Blandengues, o la decisión de la nada
Alberto es blandengue. Desde que con el liceo fueron al mausoleo de Artigas se fue gestando en su ser el deseo de ser uno de esos hombres serios, vestidos de trajes llenos de placas y brillos. Es más, fue al colegio militar para serlo. Al contrario de lo que muchas personas creen, él encontraba algo placentero en la quietud estática de la verticalidad. “Antes de estar acostado mirando Netflix, prefiero quedarme parado solo” decía. Cada vez que lo criticaban él encontraba la forma de salirse con la suya, dependiendo con quién utilizaba cada respuesta: a les más hippies, les decía que era su forma de meditar, a los fans del gym les decía que era su forma de hacer ejercicio, que sacaba músculos en las piernas y en los glúteos, o inventaba que se ponía auriculares invisibles y escuchaba audiolibros cuando hablaba con les intelectuales.
Así fue complaciendo a todo el mundo, haciéndoles comprender que ser blandengue tenía muchas virtudes. Pero en realidad, a él solo le generaba placer estar quieto, mirando para adelante. Era el único momento en el que Alberto se sentía él mismo. Desde pequeño había tomado el rol de proveedor de la familia, su padre había fallecido cuando él era niño y como hermano mayor había tenido que ponerse a trabajar en la panadería de la esquina de su casa aparte de seguir yendo a la escuela, porque como decía su madre “no tendremos de comer, pero al menos no serás burro”. Creció, cumpliendo el rol de proveedor familiar junto con su madre, ocupando el espacio que le correspondía tomar. Y agradeció a su madre por haberlo obligado a seguir estudiando, ya que al recibirse de militar empezó a trabajar de blandengue tal y como lo había deseado siempre.

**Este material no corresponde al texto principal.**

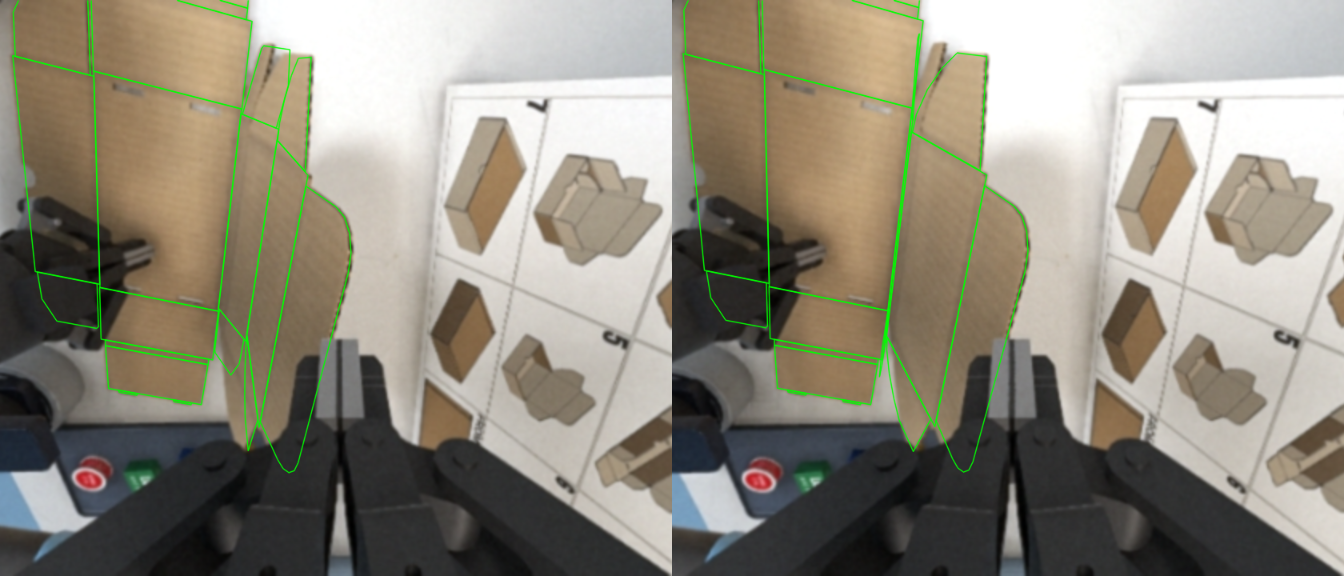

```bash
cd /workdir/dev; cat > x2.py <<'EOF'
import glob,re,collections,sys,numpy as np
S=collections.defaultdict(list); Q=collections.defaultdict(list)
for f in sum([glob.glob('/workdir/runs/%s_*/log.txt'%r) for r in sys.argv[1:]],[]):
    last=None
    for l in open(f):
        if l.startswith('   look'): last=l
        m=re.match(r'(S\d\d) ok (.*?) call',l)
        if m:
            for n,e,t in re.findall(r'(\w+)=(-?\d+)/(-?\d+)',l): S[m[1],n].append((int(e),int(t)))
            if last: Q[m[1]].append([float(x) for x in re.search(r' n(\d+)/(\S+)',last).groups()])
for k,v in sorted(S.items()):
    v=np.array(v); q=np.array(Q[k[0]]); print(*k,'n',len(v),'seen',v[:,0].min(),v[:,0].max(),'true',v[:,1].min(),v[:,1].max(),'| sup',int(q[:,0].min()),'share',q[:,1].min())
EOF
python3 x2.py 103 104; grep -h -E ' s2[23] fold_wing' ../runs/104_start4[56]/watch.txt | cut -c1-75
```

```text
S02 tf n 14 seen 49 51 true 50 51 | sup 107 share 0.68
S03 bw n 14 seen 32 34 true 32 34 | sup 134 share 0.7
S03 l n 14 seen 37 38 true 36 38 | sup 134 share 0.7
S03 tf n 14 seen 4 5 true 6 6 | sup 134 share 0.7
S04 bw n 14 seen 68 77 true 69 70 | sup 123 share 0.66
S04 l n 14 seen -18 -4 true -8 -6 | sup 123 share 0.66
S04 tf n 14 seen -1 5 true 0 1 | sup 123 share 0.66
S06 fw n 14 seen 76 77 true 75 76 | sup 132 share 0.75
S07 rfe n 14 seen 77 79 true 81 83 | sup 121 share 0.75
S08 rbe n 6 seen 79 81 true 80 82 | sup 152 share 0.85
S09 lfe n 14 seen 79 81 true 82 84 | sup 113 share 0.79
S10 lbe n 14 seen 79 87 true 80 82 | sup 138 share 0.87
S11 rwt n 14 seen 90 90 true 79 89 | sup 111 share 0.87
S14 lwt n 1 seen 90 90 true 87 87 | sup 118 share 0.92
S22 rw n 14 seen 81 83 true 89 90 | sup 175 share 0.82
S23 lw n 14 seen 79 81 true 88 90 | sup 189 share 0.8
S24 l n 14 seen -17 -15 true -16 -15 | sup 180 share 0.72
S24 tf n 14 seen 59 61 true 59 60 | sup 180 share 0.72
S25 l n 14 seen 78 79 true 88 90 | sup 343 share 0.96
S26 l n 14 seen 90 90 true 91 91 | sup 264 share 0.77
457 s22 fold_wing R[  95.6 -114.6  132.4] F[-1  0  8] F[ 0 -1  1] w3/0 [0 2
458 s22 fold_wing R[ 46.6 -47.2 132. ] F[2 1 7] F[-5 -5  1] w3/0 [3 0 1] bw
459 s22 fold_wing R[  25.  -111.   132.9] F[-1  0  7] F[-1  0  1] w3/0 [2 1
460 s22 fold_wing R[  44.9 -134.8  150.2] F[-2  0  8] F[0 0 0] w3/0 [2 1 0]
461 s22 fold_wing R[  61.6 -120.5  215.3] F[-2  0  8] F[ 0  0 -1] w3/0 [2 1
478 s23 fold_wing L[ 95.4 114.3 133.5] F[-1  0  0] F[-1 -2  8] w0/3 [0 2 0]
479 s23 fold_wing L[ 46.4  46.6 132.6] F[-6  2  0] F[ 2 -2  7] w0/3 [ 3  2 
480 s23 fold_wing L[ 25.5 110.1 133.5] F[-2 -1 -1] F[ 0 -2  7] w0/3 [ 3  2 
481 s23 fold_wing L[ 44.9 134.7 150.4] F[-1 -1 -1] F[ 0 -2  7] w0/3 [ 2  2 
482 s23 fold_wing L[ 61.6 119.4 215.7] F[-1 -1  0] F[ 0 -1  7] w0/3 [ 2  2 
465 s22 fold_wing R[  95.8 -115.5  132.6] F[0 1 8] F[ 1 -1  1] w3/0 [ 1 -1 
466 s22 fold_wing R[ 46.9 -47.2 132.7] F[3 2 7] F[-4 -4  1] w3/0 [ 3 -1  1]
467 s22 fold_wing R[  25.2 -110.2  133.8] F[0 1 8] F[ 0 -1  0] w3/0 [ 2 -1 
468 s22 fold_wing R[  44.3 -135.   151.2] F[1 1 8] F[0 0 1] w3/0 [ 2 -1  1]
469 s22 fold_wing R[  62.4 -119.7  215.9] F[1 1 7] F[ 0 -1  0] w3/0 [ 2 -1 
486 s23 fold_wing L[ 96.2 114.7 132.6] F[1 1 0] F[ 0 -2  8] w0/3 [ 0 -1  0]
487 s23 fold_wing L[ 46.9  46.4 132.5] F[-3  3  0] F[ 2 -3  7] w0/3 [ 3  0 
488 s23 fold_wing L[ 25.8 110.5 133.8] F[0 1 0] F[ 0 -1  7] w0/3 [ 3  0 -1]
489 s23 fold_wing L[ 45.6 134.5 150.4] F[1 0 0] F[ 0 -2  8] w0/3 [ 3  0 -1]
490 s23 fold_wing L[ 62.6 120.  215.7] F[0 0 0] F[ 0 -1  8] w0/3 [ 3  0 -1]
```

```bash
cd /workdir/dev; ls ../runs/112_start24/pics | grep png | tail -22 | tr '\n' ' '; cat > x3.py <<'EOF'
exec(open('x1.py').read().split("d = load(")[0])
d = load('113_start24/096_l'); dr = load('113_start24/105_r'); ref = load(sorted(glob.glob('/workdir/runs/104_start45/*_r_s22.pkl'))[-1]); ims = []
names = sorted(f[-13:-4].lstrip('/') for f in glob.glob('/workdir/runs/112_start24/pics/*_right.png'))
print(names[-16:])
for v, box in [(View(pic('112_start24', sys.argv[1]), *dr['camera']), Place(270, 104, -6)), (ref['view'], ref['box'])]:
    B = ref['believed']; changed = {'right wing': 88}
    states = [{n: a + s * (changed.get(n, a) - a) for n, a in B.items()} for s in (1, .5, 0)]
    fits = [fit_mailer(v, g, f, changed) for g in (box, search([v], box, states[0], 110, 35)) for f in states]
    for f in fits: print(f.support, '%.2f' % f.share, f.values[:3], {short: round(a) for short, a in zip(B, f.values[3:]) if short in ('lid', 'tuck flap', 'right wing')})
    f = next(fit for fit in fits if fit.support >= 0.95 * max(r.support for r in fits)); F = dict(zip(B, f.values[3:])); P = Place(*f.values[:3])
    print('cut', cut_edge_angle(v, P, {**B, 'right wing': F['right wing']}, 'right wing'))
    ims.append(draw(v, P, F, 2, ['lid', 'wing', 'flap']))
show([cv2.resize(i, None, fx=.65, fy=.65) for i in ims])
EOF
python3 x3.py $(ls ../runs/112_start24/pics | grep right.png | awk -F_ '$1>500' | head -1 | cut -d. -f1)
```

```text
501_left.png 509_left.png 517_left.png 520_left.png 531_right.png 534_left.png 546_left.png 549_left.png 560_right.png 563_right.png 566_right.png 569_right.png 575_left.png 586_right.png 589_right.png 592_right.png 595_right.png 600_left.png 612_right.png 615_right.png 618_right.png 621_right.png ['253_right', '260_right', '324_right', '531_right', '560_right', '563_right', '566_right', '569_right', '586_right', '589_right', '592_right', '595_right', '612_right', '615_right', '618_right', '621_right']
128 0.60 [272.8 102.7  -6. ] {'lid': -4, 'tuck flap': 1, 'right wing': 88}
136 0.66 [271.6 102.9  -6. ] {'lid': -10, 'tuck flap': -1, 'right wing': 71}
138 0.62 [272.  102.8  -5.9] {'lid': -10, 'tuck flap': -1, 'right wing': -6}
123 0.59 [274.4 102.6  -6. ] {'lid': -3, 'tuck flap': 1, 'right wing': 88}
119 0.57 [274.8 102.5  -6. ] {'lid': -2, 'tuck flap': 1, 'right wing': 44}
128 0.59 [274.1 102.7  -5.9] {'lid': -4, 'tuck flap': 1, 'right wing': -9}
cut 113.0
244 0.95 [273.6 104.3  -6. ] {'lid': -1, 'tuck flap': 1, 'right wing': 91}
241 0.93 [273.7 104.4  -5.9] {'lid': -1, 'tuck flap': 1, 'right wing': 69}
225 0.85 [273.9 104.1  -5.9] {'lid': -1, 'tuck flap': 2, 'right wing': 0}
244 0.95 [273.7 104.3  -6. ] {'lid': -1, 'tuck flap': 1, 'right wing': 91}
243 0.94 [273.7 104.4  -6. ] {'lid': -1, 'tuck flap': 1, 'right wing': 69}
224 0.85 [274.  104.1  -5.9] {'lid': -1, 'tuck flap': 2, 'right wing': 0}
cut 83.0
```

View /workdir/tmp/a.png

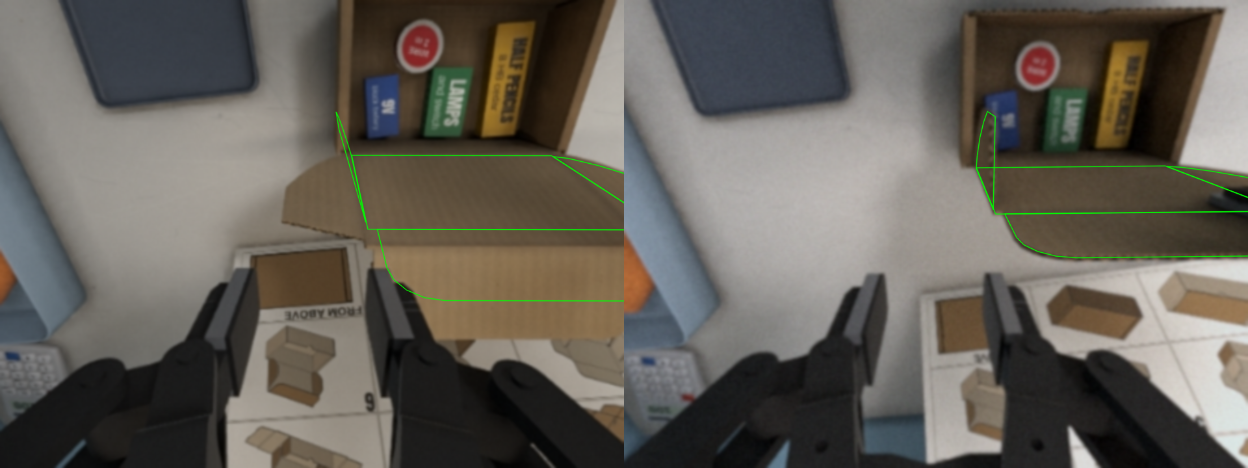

El placer fue inmenso, por 2 horas lo único que tenía que hacer era quedarse parado, no había que cocinar, ni trabajar en la panadería, ni llevar a sus hermanos a la escuela, no tenía que hacer nada o incluso pensar en nada que le obligaran a pensar. Alberto era un hombre libre en la quietud del mausoleo, lo divertía la nada. A veces, generalmente cuando estaba pasando situaciones de estrés cotidiano o cuando la luna estaba llena y no podía dormir bien, jugaba a encontrar figuras en las imperfecciones del mármol (había una igual a una oveja y otra que se parecía un avión persiguiendo a una rata), jugaba a ver qué tan serio podía quedar cuando les niñes de escuela le hacían chistes de jaimito, o si no, su juego favorito, tomar palabras que dijeran las personas que iban a pasear y generar canciones cual rapero de bondi. De todos modos, nada era comparable a la nada. La felicidad de estar siendo él, pleno, sin miedos, sin que nadie pretendiera nada de él, más que fuera él mismo en quietud.